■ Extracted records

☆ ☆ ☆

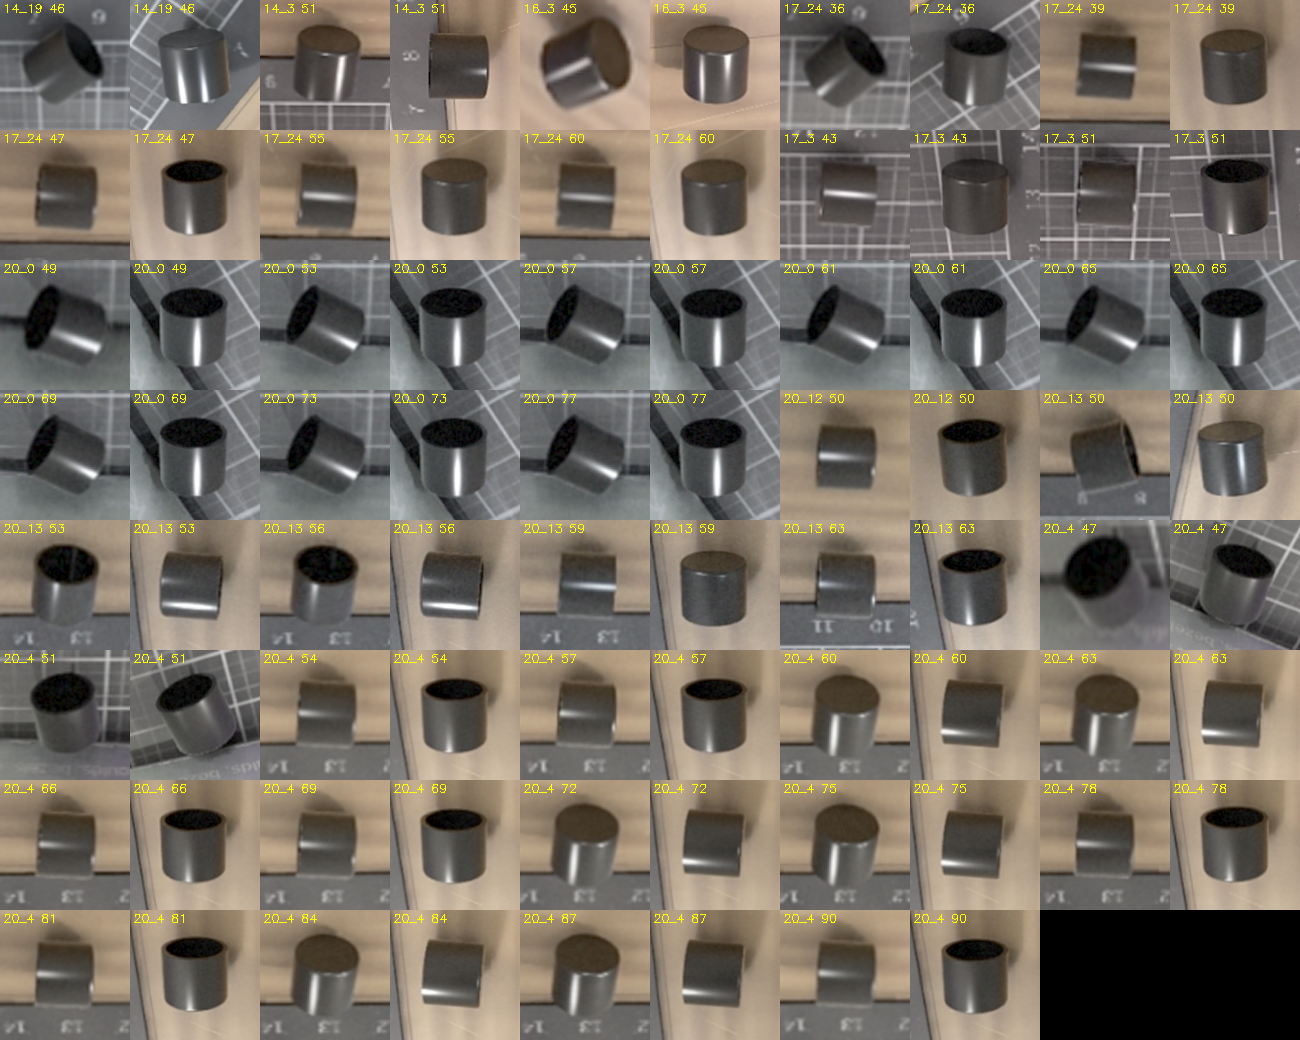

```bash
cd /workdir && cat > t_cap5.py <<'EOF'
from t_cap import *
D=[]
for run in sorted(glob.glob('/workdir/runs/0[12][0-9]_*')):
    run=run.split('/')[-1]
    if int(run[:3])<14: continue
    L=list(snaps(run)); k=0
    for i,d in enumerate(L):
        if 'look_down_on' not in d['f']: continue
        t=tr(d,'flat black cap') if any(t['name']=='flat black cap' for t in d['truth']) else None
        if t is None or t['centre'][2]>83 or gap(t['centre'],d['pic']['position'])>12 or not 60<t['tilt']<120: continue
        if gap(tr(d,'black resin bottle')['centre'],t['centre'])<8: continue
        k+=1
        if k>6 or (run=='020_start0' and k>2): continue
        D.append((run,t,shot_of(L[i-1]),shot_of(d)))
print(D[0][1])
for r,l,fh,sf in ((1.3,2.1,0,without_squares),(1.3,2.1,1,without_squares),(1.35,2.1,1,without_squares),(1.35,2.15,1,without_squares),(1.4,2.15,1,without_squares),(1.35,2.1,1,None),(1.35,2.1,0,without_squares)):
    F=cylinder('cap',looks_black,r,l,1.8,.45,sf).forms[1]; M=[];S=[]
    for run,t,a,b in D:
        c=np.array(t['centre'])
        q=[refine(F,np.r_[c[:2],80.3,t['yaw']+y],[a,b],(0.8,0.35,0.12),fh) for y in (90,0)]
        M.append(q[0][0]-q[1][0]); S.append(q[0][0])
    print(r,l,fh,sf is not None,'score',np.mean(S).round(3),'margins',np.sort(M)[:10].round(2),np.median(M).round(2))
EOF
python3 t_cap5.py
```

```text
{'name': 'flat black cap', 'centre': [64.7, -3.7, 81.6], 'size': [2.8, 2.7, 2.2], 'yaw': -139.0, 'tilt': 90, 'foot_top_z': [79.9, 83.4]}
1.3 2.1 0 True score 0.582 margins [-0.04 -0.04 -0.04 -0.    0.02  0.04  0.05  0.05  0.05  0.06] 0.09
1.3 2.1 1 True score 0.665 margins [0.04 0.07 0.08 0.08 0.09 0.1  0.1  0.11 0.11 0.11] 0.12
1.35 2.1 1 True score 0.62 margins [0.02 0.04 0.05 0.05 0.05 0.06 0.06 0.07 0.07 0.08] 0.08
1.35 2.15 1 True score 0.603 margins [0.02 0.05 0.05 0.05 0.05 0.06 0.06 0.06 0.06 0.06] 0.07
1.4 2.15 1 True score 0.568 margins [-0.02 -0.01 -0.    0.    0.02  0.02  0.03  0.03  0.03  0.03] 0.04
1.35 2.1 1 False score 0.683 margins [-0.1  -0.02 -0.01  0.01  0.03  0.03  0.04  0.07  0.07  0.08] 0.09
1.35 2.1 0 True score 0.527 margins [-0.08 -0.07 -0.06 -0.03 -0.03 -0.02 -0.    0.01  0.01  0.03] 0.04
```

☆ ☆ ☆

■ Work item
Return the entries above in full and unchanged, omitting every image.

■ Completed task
```bash
cd /workdir && cat > t_cap5.py <<'EOF'
from t_cap import *
D=[]
for run in sorted(glob.glob('/workdir/runs/0[12][0-9]_*')):
    run=run.split('/')[-1]
    if int(run[:3])<14: continue
    L=list(snaps(run)); k=0
    for i,d in enumerate(L):
        if 'look_down_on' not in d['f']: continue
        t=tr(d,'flat black cap') if any(t['name']=='flat black cap' for t in d['truth']) else None
        if t is None or t['centre'][2]>83 or gap(t['centre'],d['pic']['position'])>12 or not 60<t['tilt']<120: continue
        if gap(tr(d,'black resin bottle')['centre'],t['centre'])<8: continue
        k+=1
        if k>6 or (run=='020_start0' and k>2): continue
        D.append((run,t,shot_of(L[i-1]),shot_of(d)))
print(D[0][1])
for r,l,fh,sf in ((1.3,2.1,0,without_squares),(1.3,2.1,1,without_squares),(1.35,2.1,1,without_squares),(1.35,2.15,1,without_squares),(1.4,2.15,1,without_squares),(1.35,2.1,1,None),(1.35,2.1,0,without_squares)):
    F=cylinder('cap',looks_black,r,l,1.8,.45,sf).forms[1]; M=[];S=[]
    for run,t,a,b in D:
        c=np.array(t['centre'])
        q=[refine(F,np.r_[c[:2],80.3,t['yaw']+y],[a,b],(0.8,0.35,0.12),fh) for y in (90,0)]
        M.append(q[0][0]-q[1][0]); S.append(q[0][0])
    print(r,l,fh,sf is not None,'score',np.mean(S).round(3),'margins',np.sort(M)[:10].round(2),np.median(M).round(2))
EOF
python3 t_cap5.py
```

```text
{'name': 'flat black cap', 'centre': [64.7, -3.7, 81.6], 'size': [2.8, 2.7, 2.2], 'yaw': -139.0, 'tilt': 90, 'foot_top_z': [79.9, 83.4]}
1.3 2.1 0 True score 0.582 margins [-0.04 -0.04 -0.04 -0.    0.02  0.04  0.05  0.05  0.05  0.06] 0.09
1.3 2.1 1 True score 0.665 margins [0.04 0.07 0.08 0.08 0.09 0.1  0.1  0.11 0.11 0.11] 0.12
1.35 2.1 1 True score 0.62 margins [0.02 0.04 0.05 0.05 0.05 0.06 0.06 0.07 0.07 0.08] 0.08
1.35 2.15 1 True score 0.603 margins [0.02 0.05 0.05 0.05 0.05 0.06 0.06 0.06 0.06 0.06] 0.07
1.4 2.15 1 True score 0.568 margins [-0.02 -0.01 -0.    0.    0.02  0.02  0.03  0.03  0.03  0.03] 0.04
1.35 2.1 1 False score 0.683 margins [-0.1  -0.02 -0.01  0.01  0.03  0.03  0.04  0.07  0.07  0.08] 0.09
1.35 2.1 0 True score 0.527 margins [-0.08 -0.07 -0.06 -0.03 -0.03 -0.02 -0.    0.01  0.01  0.03] 0.04
```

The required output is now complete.